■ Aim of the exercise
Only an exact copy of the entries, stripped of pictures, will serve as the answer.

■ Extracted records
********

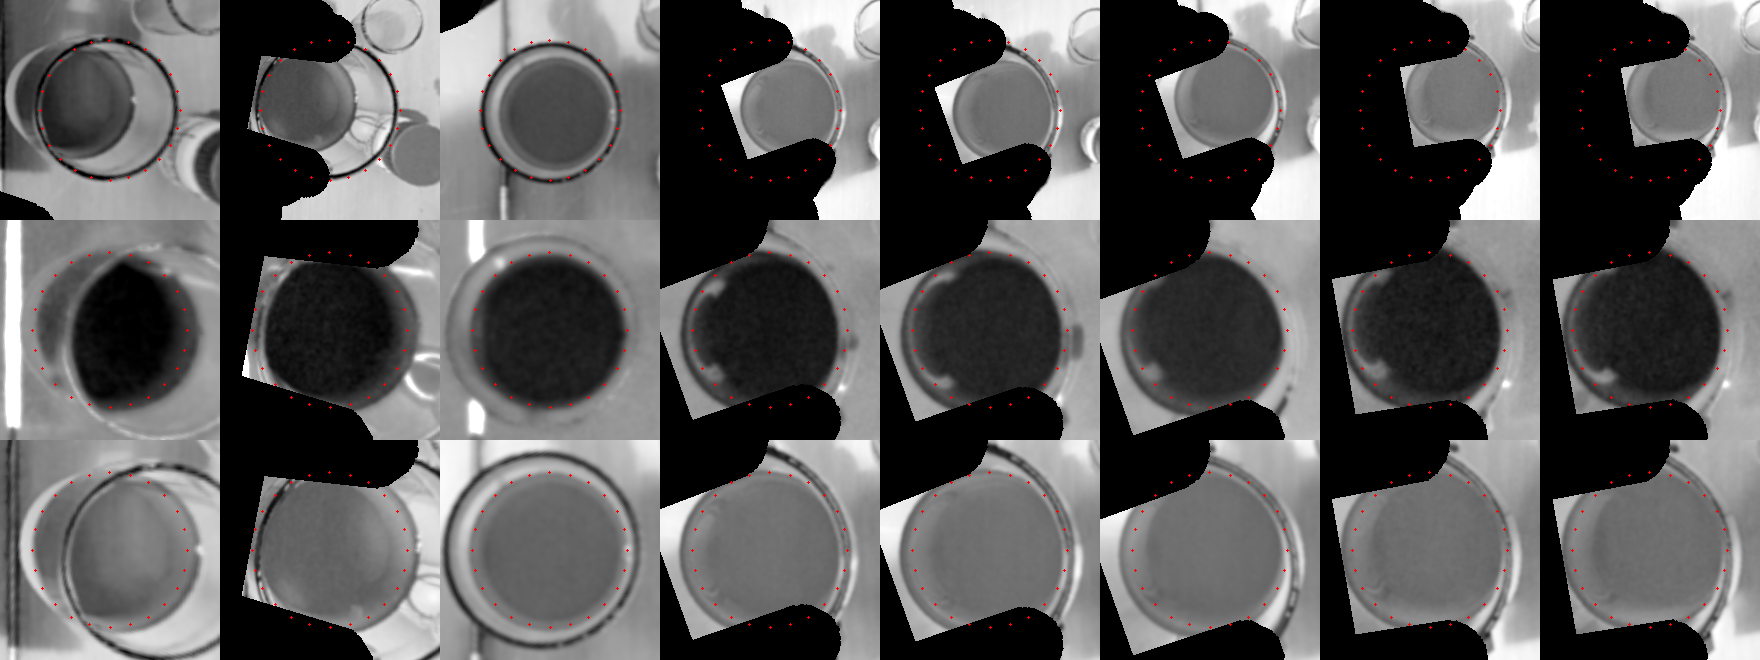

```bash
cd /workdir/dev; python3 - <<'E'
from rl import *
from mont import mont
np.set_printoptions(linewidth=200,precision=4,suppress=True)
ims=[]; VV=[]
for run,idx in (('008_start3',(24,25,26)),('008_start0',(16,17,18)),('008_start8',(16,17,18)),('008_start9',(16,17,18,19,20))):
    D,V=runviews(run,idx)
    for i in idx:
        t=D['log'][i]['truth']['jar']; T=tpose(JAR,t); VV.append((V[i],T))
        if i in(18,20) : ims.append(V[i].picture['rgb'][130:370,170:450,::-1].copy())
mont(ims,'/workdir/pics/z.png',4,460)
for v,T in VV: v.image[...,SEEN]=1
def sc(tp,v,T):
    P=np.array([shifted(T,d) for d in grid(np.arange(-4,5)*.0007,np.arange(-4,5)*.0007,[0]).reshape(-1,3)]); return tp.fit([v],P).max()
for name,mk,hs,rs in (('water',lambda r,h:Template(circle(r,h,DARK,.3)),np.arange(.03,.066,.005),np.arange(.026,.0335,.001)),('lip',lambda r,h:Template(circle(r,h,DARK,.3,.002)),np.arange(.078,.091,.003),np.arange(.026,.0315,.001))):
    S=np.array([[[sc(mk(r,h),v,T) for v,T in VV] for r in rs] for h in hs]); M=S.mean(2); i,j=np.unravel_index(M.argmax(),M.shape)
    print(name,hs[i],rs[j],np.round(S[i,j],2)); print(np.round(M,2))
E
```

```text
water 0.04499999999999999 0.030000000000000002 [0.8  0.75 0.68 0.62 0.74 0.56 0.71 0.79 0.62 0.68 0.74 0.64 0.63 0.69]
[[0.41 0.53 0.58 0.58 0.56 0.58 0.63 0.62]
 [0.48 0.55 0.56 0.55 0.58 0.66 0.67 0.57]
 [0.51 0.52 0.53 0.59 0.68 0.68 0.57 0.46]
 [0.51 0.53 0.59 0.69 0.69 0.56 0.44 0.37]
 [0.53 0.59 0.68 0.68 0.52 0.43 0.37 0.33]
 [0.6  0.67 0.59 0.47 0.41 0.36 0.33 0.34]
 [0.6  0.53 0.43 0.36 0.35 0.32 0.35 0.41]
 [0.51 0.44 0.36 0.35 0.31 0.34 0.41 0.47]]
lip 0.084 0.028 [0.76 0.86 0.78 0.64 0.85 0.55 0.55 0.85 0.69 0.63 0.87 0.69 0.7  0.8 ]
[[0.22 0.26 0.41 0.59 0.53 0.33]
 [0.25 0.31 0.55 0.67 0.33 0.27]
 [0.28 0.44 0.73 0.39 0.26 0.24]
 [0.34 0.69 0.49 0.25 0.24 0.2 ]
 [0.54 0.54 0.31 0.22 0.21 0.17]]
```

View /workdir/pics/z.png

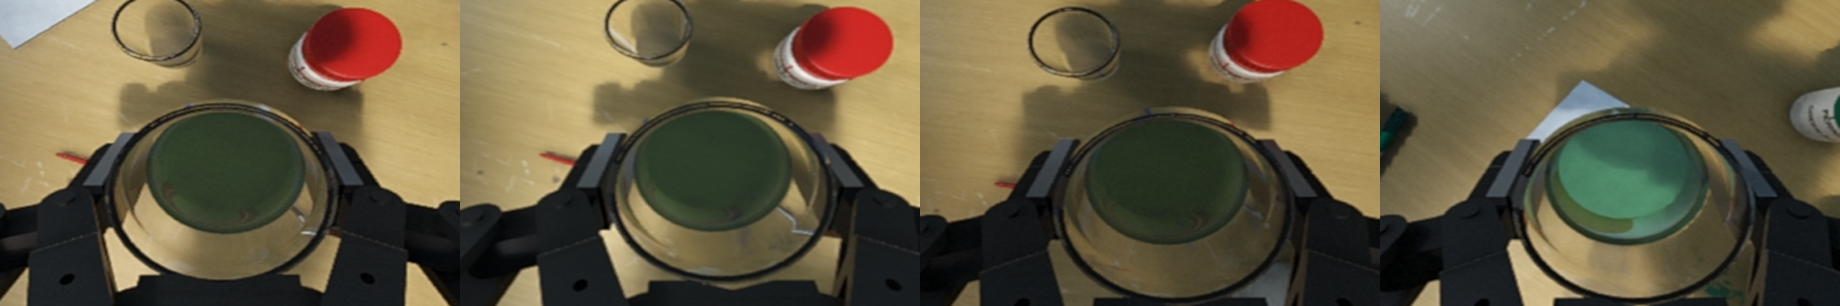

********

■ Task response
```bash
cd /workdir/dev; python3 - <<'E'
from rl import *
from mont import mont
np.set_printoptions(linewidth=200,precision=4,suppress=True)
ims=[]; VV=[]
for run,idx in (('008_start3',(24,25,26)),('008_start0',(16,17,18)),('008_start8',(16,17,18)),('008_start9',(16,17,18,19,20))):
    D,V=runviews(run,idx)
    for i in idx:
        t=D['log'][i]['truth']['jar']; T=tpose(JAR,t); VV.append((V[i],T))
        if i in(18,20) : ims.append(V[i].picture['rgb'][130:370,170:450,::-1].copy())
mont(ims,'/workdir/pics/z.png',4,460)
for v,T in VV: v.image[...,SEEN]=1
def sc(tp,v,T):
    P=np.array([shifted(T,d) for d in grid(np.arange(-4,5)*.0007,np.arange(-4,5)*.0007,[0]).reshape(-1,3)]); return tp.fit([v],P).max()
for name,mk,hs,rs in (('water',lambda r,h:Template(circle(r,h,DARK,.3)),np.arange(.03,.066,.005),np.arange(.026,.0335,.001)),('lip',lambda r,h:Template(circle(r,h,DARK,.3,.002)),np.arange(.078,.091,.003),np.arange(.026,.0315,.001))):
    S=np.array([[[sc(mk(r,h),v,T) for v,T in VV] for r in rs] for h in hs]); M=S.mean(2); i,j=np.unravel_index(M.argmax(),M.shape)
    print(name,hs[i],rs[j],np.round(S[i,j],2)); print(np.round(M,2))
E
```

```text
water 0.04499999999999999 0.030000000000000002 [0.8  0.75 0.68 0.62 0.74 0.56 0.71 0.79 0.62 0.68 0.74 0.64 0.63 0.69]
[[0.41 0.53 0.58 0.58 0.56 0.58 0.63 0.62]
 [0.48 0.55 0.56 0.55 0.58 0.66 0.67 0.57]
 [0.51 0.52 0.53 0.59 0.68 0.68 0.57 0.46]
 [0.51 0.53 0.59 0.69 0.69 0.56 0.44 0.37]
 [0.53 0.59 0.68 0.68 0.52 0.43 0.37 0.33]
 [0.6  0.67 0.59 0.47 0.41 0.36 0.33 0.34]
 [0.6  0.53 0.43 0.36 0.35 0.32 0.35 0.41]
 [0.51 0.44 0.36 0.35 0.31 0.34 0.41 0.47]]
lip 0.084 0.028 [0.76 0.86 0.78 0.64 0.85 0.55 0.55 0.85 0.69 0.63 0.87 0.69 0.7  0.8 ]
[[0.22 0.26 0.41 0.59 0.53 0.33]
 [0.25 0.31 0.55 0.67 0.33 0.27]
 [0.28 0.44 0.73 0.39 0.26 0.24]
 [0.34 0.69 0.49 0.25 0.24 0.2 ]
 [0.54 0.54 0.31 0.22 0.21 0.17]]
```

View /workdir/pics/z.png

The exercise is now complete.